Она просидела в его кабинете — узкой комнате, тесной от книг, — весь вечер, и это было для нее как
второе рождение. Она возвращалась по тихому ночному городу, настоящему городу, с площадями и скверами,
где дощечки-надписи предупреждали прохожих: “Товарищи, здесь посеяна трава, не топчите!” Шла тихо,
счастливая, полная глубочайшей благодарности. Ведь если б не он, этот насмешливый старик с висячими усами,
она могла, пожалуй, стать инженером, учителем, бухгалтером, кем угодно, а это было для нее сейчас все равно,
как девушке посмотреть в лицо любимому и подумать: “Неужели мы могли разминуться в жизни?”

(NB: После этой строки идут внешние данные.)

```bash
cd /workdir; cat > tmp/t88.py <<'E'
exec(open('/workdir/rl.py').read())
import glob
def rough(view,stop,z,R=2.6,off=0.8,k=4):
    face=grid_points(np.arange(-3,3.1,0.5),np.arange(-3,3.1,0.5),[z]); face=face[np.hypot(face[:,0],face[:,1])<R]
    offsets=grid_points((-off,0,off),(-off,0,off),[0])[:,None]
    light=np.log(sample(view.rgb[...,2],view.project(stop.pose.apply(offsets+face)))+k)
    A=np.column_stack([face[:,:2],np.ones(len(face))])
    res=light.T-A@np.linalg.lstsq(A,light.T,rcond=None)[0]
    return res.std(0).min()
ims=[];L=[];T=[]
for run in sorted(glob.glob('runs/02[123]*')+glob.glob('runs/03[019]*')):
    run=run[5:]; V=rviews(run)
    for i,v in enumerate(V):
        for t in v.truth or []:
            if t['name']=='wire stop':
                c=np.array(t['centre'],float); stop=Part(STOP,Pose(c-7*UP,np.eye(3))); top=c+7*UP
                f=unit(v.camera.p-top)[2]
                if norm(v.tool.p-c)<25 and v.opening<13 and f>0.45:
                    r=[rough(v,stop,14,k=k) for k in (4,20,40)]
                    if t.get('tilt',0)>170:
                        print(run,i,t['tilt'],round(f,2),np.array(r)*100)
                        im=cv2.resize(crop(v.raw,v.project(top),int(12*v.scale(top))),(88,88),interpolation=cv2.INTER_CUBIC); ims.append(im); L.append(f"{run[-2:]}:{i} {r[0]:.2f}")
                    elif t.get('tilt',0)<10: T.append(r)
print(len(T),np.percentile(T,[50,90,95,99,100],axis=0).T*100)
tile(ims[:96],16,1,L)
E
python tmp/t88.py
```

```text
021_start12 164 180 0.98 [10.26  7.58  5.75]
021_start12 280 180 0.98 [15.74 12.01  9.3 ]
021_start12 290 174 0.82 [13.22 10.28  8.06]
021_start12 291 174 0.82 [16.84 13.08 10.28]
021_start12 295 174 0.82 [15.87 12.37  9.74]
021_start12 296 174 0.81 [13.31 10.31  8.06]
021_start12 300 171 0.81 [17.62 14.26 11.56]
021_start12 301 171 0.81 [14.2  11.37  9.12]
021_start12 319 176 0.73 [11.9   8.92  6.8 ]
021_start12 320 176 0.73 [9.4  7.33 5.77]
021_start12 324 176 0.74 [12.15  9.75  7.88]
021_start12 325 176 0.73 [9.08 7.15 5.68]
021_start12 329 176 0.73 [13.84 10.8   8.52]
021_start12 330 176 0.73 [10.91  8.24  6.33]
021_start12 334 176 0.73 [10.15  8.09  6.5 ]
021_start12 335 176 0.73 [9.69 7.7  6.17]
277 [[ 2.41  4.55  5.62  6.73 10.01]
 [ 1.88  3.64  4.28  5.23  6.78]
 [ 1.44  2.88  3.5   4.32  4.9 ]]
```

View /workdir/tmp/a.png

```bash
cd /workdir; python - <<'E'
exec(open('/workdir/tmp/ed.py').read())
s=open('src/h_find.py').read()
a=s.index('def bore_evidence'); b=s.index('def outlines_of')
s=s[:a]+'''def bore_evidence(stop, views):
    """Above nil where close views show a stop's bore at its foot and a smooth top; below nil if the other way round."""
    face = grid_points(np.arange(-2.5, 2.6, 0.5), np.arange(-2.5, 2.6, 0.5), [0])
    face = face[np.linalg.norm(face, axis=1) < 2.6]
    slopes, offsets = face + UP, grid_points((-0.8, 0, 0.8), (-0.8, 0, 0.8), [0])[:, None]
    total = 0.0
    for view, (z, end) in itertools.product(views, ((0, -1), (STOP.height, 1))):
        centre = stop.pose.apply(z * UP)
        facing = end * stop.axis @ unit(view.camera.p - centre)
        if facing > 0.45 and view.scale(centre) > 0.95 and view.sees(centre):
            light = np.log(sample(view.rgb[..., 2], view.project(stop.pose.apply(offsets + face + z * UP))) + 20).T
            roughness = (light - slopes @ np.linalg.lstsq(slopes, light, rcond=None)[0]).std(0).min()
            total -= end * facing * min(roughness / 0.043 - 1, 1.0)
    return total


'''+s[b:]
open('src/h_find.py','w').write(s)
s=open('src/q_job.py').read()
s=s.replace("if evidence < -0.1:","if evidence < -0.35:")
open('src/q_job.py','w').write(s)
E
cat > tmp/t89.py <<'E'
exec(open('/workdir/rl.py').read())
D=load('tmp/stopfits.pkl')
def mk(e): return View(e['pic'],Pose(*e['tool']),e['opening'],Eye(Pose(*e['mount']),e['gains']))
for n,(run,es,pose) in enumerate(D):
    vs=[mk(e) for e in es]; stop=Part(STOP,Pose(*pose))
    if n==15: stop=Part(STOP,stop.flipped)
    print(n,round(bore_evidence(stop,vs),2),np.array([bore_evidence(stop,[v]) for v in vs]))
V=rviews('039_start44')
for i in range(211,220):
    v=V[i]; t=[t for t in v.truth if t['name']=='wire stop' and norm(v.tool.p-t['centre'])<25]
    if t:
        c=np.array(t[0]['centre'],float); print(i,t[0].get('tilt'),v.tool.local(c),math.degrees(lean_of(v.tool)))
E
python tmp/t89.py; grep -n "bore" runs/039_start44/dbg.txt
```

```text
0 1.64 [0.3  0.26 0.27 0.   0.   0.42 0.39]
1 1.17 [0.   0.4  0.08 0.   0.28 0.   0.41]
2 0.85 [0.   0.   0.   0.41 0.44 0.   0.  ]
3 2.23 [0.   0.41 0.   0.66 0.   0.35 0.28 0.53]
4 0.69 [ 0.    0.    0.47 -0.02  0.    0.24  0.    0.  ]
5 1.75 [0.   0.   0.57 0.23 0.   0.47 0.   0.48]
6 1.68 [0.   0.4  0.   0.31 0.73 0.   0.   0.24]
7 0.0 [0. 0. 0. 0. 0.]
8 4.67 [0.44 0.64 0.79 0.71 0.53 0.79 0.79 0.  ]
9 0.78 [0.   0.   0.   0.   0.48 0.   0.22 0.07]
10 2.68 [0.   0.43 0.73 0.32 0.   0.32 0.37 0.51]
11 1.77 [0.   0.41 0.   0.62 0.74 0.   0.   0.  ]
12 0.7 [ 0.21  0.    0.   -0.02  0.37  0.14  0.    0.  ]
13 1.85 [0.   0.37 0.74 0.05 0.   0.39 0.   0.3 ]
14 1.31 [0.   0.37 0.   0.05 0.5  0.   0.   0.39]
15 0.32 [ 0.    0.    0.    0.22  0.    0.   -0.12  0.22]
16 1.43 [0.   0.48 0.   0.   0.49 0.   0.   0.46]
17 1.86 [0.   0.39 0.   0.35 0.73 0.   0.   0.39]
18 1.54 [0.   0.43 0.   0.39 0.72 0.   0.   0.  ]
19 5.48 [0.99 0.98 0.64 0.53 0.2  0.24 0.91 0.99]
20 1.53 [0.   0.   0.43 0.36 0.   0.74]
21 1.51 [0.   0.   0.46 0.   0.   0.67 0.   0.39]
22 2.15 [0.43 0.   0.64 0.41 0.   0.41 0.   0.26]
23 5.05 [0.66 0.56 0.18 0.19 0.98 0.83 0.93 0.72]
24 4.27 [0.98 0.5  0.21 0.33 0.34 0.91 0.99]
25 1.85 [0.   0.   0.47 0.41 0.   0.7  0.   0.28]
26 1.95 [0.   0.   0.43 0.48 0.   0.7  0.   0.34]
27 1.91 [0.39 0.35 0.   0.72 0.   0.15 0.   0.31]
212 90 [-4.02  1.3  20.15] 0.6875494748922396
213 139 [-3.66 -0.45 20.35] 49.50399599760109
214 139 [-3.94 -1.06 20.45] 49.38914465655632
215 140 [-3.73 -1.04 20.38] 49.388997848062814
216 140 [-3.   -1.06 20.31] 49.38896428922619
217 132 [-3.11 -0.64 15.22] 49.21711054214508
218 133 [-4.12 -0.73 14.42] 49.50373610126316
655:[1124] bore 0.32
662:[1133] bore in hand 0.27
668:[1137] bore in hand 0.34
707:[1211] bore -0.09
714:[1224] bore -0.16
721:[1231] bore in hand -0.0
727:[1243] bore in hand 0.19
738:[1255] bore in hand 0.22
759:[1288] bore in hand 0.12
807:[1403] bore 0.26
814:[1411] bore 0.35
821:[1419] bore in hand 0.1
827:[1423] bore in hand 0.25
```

Антонина не была сентиментальной, она не хранила фотографии Ляровского с трогательной надписью
“любимой ученице”, она просто приняла на свои руки часть той работы, которую он не успел переделать за
шестьдесят лет. Все чаще он досадливо оглядывался на возраст: “Эх, дайте-ка мне, как Фаусту, еще одну
жизнь!”
После ночной беседы Антонина унесла множество недодуманных мыслей, начатых проблем. Голова ее
гудела.
— Что? Посадил ежа под череп? — фыркал в усы Виталий Никодимович, разгуливая по комнате и вдруг
останавливаясь перед ней на полуслове. — Вижу: загорелись глаза тигриным блеском! Боюсь только, выйдете
замуж — кастрюльки, пеленки, губная помада… Нет, поймите меня правильно: женщина должна родить хоть
одного ребенка, без этого она пустоцвет. Но ищите себе пару, единомышленника в жизни ищите, Антонина
Андреевна!
Он знал все то, что уже произошло с ней, и не осуждал, а только предостерегал на будущее.